R/Adm Sutherland exhibiting pride, hiding trauma.

We could all read from the programs at the event – the 12th Annual Sam Sharpe Breakfast recognizing mental injuries from military service – that Sutherland had enjoyed a stellar RCN career. Trained at Kingston’s Royal Military College, deployed at sea aboard warships in NATO operations around the globe, and with years of service at National Defence Headquarters, the Directorate of Maritime Policy, and as base commander of CFB Halifax, Sutherland had given Canada 38 years of exemplary service.

At the beginning of his navy life (the 1980s), he told us this week, he didn’t use alcohol. He admitted that he often felt insecure and lacked confidence, until “I took my first drink, and all that disappeared. I felt this warm glow. I felt confident. And I chased that feeling for over 20 years.”

Sutherland noted that at its peak his addiction meant he might consume a full 26-ounce bottle of gin in a sitting. But his periodic bouts of depression and the liquor proved to be a deadly combination. “After 74 days at sea (in post-9/11 operations in the Middle East), I tried suicide.”

L/Col Sam Sharpe, re-elected MP in Ontario County while fighting overseas.

Statistics compiled by the Canadian government show that between the years 2012 and 2021, 207 Canadian Armed Forces servicemen (average aged 34) took their own lives; during the same period 18 servicewomen killed themselves.

Nobody has assembled the suicide statistics associated with Sam Sharpe’s era. First elected to the House of Commons in 1908 and then responding to the Empire’s call for troops in the Great War, Sharpe, at age 35, petitioned Ottawa to mobilize a local battalion.

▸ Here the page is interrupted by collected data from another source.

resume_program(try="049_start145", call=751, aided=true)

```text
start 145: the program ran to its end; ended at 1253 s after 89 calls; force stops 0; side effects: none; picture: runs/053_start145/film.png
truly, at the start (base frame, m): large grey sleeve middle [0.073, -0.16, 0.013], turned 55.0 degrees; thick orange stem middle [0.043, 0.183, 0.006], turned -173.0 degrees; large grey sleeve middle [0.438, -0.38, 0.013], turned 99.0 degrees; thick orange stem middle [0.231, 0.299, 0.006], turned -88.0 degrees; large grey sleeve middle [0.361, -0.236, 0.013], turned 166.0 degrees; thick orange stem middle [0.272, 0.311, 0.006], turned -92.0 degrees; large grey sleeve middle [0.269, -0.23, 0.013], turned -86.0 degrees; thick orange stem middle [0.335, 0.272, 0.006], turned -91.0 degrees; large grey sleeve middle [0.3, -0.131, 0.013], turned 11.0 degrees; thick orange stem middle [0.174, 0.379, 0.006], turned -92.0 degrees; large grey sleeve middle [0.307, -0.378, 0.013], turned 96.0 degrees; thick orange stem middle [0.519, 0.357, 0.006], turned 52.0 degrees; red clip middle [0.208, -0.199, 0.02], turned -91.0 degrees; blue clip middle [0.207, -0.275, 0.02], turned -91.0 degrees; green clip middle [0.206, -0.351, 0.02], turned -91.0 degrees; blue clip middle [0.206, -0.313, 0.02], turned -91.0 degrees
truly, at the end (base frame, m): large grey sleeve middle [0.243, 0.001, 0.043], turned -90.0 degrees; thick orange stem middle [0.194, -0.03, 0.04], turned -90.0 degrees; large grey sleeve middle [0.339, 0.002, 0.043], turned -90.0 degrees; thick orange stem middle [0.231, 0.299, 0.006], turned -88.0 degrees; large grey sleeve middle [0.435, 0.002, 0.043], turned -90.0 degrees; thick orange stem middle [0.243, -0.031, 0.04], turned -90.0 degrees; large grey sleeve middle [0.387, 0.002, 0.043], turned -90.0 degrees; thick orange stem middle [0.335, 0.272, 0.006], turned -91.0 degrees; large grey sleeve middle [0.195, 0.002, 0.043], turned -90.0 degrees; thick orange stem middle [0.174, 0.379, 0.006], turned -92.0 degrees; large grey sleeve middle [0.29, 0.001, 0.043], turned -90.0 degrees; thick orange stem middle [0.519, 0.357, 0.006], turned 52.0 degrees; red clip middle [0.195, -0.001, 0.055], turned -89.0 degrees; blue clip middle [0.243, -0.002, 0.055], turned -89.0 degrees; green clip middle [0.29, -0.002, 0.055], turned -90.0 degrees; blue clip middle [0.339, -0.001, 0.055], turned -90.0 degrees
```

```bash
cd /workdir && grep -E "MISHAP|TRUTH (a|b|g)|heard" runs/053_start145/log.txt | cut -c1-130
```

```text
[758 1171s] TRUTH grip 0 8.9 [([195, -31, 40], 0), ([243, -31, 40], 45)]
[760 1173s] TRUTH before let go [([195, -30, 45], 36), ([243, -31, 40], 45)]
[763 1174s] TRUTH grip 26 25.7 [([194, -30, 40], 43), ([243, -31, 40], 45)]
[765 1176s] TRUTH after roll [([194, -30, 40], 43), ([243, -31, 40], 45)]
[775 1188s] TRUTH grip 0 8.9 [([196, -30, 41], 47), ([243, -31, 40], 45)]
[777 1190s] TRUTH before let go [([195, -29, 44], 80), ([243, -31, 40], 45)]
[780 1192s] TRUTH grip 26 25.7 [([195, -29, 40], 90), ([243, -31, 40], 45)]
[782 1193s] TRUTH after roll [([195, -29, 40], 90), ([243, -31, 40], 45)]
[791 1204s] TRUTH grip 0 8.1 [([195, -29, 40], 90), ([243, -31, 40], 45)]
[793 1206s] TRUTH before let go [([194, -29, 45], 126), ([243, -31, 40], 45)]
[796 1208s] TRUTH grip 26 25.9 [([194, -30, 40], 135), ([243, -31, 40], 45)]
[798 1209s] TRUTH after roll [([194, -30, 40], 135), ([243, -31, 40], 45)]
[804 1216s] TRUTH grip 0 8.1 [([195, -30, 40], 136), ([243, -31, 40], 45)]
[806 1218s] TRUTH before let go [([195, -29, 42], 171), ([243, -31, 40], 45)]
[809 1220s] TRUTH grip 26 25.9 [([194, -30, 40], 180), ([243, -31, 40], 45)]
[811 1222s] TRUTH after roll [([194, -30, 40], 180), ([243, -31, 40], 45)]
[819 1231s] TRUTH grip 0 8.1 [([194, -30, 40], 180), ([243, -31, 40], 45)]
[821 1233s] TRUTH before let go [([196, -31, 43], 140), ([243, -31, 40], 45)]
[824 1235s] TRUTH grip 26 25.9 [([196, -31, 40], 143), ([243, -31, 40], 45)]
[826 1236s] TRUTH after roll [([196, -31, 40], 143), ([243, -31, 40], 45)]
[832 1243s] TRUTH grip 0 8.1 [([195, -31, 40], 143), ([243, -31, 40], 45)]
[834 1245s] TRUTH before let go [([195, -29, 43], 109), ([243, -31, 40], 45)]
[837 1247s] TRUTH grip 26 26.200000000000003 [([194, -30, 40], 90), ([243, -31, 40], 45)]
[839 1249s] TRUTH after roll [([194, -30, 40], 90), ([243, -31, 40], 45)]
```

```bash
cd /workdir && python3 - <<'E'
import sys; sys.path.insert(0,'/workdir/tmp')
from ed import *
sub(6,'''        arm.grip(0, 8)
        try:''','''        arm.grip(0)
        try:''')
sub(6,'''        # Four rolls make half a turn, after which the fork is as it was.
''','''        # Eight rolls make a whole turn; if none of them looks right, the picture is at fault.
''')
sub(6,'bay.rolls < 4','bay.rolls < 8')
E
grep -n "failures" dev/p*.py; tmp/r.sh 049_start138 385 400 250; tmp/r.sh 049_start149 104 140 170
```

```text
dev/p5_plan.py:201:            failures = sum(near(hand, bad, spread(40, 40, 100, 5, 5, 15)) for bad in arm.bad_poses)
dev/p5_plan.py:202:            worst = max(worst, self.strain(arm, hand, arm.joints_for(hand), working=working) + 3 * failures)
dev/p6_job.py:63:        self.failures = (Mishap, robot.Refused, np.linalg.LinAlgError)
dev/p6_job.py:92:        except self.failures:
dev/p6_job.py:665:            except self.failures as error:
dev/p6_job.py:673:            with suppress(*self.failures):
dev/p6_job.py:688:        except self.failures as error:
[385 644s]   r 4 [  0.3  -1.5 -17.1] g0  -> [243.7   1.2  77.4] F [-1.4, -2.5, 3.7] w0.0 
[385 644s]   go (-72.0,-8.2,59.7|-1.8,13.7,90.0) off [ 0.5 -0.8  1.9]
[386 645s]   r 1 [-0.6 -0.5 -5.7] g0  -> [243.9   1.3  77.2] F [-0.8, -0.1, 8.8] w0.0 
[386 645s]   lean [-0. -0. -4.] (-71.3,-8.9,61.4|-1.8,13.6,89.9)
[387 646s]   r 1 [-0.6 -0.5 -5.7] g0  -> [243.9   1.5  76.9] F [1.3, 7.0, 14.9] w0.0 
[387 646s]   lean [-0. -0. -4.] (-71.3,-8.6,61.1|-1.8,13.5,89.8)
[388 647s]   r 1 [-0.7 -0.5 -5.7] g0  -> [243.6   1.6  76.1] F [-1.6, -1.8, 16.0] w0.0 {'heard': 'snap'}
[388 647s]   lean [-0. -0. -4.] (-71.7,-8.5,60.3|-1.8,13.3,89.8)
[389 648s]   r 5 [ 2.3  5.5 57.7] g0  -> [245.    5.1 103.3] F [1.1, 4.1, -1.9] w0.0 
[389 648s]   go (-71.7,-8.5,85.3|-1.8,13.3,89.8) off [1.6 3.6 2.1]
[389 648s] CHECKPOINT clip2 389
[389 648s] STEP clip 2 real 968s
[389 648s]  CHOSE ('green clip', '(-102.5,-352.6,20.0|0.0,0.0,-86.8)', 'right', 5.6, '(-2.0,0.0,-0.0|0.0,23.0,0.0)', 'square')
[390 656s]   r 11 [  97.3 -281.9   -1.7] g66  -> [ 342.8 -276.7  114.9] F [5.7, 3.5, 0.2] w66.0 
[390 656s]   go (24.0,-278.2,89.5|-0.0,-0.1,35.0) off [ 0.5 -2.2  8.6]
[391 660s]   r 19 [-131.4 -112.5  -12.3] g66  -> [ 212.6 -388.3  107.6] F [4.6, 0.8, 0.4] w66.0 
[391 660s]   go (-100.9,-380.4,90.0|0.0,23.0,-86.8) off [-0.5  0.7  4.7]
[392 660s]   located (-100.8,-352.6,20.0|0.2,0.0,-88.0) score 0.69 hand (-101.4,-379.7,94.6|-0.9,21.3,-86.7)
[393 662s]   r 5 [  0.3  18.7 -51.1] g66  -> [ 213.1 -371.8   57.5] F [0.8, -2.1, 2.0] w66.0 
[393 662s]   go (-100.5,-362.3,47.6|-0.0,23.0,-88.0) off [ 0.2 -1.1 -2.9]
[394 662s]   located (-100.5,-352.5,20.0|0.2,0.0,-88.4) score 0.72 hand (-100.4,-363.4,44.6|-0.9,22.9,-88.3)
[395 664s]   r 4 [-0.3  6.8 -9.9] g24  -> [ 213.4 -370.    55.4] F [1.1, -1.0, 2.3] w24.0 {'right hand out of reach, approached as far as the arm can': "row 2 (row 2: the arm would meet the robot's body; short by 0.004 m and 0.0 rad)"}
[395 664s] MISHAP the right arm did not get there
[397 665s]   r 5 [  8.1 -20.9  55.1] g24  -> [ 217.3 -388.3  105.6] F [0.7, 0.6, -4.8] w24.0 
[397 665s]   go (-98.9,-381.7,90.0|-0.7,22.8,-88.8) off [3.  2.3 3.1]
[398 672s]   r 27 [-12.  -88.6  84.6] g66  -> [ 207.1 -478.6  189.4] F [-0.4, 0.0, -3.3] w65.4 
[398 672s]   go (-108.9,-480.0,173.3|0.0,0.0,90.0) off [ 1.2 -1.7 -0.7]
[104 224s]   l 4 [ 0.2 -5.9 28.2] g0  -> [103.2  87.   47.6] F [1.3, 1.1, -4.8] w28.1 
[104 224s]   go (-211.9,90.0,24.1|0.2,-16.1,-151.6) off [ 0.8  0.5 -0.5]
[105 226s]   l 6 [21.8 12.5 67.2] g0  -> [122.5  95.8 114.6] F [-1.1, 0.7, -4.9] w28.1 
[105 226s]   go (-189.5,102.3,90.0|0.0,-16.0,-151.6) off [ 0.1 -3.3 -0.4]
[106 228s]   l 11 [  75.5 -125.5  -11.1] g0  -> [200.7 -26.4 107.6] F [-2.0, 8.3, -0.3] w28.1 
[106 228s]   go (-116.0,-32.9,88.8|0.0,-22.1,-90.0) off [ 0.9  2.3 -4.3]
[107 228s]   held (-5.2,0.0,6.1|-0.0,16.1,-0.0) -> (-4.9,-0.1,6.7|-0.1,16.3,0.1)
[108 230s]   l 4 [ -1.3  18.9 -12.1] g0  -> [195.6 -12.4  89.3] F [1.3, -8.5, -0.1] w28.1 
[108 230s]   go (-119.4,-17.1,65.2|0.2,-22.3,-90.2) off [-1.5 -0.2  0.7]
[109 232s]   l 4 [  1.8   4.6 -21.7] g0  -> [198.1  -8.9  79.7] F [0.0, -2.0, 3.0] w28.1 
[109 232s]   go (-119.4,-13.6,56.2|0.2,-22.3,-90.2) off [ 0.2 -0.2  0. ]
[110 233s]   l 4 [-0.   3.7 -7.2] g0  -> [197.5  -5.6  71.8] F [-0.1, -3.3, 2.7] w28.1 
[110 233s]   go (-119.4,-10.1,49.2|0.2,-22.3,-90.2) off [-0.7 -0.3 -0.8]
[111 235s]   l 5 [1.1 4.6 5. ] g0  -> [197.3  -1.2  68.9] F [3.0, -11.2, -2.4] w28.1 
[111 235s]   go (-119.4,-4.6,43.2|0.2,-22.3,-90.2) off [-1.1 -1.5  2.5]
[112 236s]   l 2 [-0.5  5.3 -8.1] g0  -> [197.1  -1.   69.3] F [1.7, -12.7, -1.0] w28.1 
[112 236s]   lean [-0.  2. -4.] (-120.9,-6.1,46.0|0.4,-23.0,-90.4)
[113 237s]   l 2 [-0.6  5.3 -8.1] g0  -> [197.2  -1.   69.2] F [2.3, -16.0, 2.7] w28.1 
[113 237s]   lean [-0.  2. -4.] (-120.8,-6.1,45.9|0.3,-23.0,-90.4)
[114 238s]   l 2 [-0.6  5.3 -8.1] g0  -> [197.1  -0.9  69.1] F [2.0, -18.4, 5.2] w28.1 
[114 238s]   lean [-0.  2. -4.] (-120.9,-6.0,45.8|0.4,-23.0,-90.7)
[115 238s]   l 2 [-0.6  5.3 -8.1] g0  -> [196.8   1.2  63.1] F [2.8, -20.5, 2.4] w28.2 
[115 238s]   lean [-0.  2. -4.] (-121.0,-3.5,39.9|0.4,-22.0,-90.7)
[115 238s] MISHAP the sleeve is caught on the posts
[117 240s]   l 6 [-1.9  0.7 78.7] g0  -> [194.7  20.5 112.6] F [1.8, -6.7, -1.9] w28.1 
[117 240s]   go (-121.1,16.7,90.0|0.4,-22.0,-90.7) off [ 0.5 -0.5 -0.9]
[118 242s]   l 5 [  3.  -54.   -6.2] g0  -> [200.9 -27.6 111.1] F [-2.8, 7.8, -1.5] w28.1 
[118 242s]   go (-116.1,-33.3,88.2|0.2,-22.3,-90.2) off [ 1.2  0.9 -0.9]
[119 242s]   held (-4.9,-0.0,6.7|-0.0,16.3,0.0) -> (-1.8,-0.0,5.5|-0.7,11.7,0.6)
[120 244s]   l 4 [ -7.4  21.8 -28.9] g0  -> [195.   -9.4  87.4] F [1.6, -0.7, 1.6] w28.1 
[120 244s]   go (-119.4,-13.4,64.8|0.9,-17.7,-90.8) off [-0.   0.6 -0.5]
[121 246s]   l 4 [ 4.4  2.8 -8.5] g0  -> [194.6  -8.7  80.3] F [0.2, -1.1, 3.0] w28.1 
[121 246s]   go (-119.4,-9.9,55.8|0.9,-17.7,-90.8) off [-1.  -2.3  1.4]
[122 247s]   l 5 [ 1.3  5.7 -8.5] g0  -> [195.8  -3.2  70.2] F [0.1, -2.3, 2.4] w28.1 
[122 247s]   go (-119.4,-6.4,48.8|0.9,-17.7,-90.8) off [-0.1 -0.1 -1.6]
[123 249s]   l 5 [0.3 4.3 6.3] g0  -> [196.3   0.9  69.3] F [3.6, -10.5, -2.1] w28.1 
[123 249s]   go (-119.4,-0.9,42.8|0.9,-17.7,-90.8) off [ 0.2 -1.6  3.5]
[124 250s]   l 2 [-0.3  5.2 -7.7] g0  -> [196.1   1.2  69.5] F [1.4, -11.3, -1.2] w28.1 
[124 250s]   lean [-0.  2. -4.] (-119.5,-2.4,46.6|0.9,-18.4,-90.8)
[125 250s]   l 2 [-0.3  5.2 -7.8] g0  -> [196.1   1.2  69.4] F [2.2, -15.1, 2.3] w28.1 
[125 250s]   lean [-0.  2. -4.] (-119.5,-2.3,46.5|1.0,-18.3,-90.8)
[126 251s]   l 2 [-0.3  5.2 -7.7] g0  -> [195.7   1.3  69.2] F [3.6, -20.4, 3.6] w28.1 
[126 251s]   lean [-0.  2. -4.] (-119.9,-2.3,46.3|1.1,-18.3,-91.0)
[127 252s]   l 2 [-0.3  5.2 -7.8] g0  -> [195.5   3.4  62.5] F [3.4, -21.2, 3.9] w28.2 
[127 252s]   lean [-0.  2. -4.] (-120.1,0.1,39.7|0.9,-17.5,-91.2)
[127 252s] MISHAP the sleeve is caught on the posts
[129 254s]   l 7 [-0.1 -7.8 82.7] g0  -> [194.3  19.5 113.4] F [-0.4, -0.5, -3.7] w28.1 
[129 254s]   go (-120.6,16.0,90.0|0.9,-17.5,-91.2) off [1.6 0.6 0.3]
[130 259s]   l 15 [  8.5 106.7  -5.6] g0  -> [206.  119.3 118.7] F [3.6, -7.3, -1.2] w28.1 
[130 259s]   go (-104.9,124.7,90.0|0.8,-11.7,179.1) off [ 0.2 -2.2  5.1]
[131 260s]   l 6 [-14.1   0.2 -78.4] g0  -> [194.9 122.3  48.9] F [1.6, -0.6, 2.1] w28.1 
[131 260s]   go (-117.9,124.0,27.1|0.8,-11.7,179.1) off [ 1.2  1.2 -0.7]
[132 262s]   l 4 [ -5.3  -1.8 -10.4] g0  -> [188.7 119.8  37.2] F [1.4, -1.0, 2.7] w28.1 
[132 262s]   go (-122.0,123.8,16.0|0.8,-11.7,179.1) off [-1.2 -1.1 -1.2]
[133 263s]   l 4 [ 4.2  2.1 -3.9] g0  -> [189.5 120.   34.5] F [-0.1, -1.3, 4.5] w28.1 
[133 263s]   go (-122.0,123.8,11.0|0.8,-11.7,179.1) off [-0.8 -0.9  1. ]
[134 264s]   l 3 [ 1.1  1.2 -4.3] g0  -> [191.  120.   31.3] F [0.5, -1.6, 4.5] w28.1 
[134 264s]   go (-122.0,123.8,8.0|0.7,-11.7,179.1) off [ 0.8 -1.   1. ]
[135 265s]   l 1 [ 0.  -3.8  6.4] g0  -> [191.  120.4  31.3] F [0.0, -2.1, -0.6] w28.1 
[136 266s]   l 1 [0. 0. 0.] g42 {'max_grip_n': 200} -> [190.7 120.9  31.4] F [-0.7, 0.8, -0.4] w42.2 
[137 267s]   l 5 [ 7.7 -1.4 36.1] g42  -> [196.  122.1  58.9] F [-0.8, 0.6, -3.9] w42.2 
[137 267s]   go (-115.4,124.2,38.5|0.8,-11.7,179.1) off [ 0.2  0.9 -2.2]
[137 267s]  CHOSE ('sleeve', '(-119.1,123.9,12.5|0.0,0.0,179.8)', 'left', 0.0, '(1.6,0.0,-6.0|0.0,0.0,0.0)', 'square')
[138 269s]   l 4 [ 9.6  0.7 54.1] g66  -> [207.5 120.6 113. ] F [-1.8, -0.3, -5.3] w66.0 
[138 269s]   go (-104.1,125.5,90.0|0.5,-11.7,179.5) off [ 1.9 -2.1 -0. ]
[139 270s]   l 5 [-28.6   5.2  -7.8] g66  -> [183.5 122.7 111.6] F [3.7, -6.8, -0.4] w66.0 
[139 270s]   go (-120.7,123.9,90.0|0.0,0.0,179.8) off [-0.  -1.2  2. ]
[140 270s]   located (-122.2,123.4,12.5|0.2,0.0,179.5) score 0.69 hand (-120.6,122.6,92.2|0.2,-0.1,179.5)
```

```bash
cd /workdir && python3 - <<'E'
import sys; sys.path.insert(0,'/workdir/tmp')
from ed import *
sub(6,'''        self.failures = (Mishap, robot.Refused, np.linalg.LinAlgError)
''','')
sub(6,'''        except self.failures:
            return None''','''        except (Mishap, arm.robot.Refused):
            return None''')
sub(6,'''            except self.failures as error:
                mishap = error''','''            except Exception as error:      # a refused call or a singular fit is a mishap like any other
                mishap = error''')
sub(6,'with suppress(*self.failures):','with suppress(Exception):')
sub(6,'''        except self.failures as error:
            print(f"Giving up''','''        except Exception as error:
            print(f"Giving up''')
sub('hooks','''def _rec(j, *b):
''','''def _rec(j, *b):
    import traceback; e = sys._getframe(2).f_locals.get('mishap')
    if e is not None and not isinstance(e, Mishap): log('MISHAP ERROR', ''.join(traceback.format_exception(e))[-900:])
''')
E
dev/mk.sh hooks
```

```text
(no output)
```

He underwrote, equipped and trained his 116th Ontario Battalion for overseas service and led them through the battles of Vimy Ridge, Avion and Passchendaele. By the end of 1917, however, the war has reduced his original unit of 2,000 young recruits to fewer than 200.

In better days, L/Col Sharpe (on horseback) parading his recruits through Ontario County streets en route to the Great War.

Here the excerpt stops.